Quando atingiu a idade da razão, nossa doutora-heroína tornou-se uma ativista, jogando-se ao mar junto com outros companheiros em protesto à captura desses mamíferos para servirem de atração turística em aquários particulares de empresários milionários. Foi filmada por redes de televisão e taxada de radical-extremista por jornalistas a serviço do poder econômico.

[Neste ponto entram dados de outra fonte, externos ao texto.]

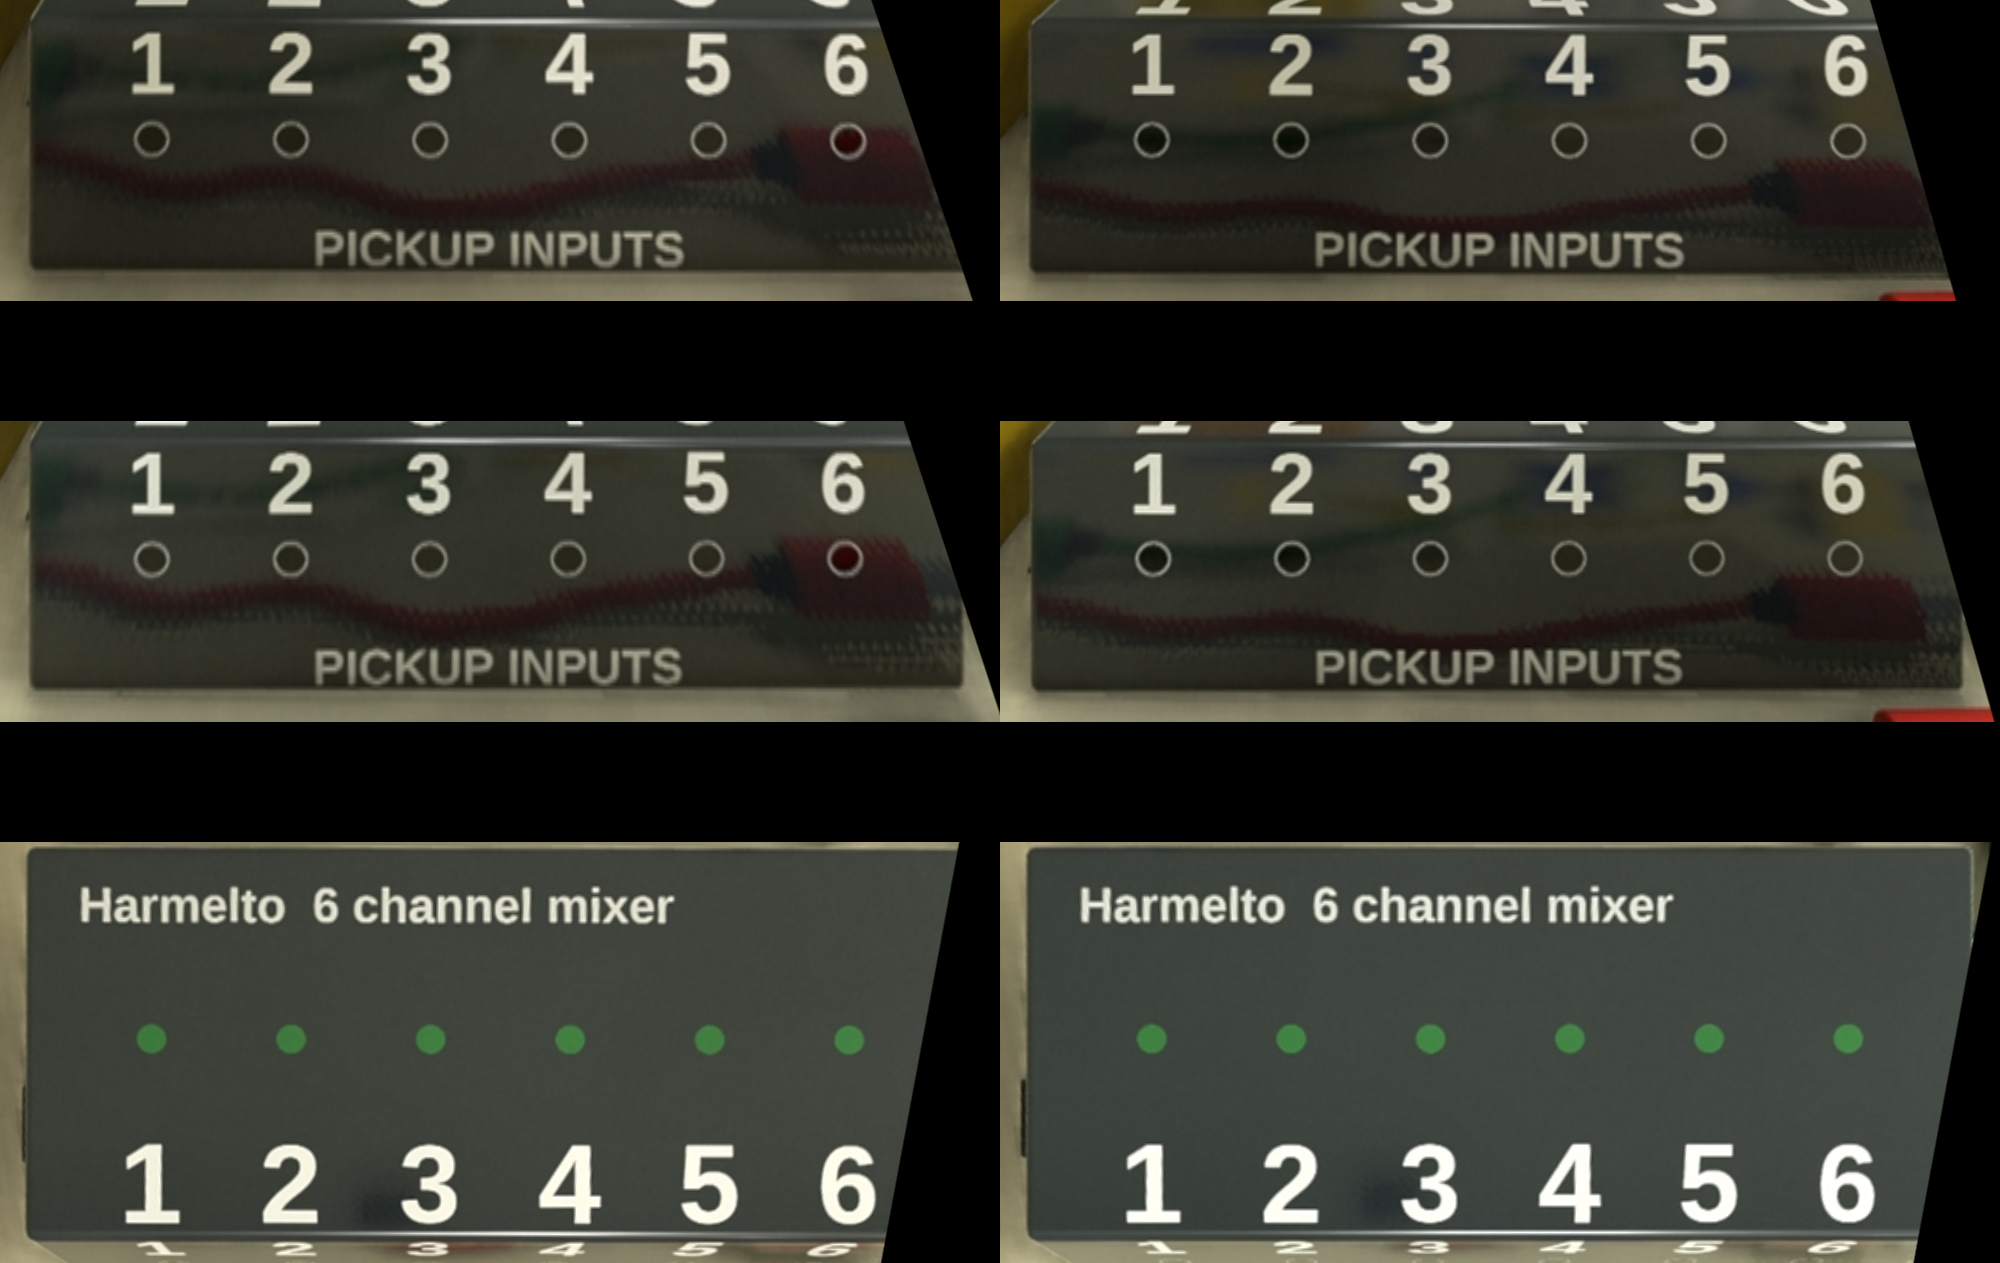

Mas quando em protesto na água gelada do oceano sentiu o forte impacto na cabeça desferido por algum desajustado da Guarda Costeira, ainda teve consciência para perceber seu corpo afundando, mole e inerte, e muito sangue à sua volta, num contraste com os raios do sol que na água do mar penetravam. Agradeceu pela vida que teve, pela intensa vida que teve, e se entregou ao seu destino, o de morrer pelos golfinhos. A última coisa que viu antes de perder totalmente os sentidos, foi uma mancha escura e esguia, com bico e barbatana aproximando-se à grande velocidade do seu corpo ferido.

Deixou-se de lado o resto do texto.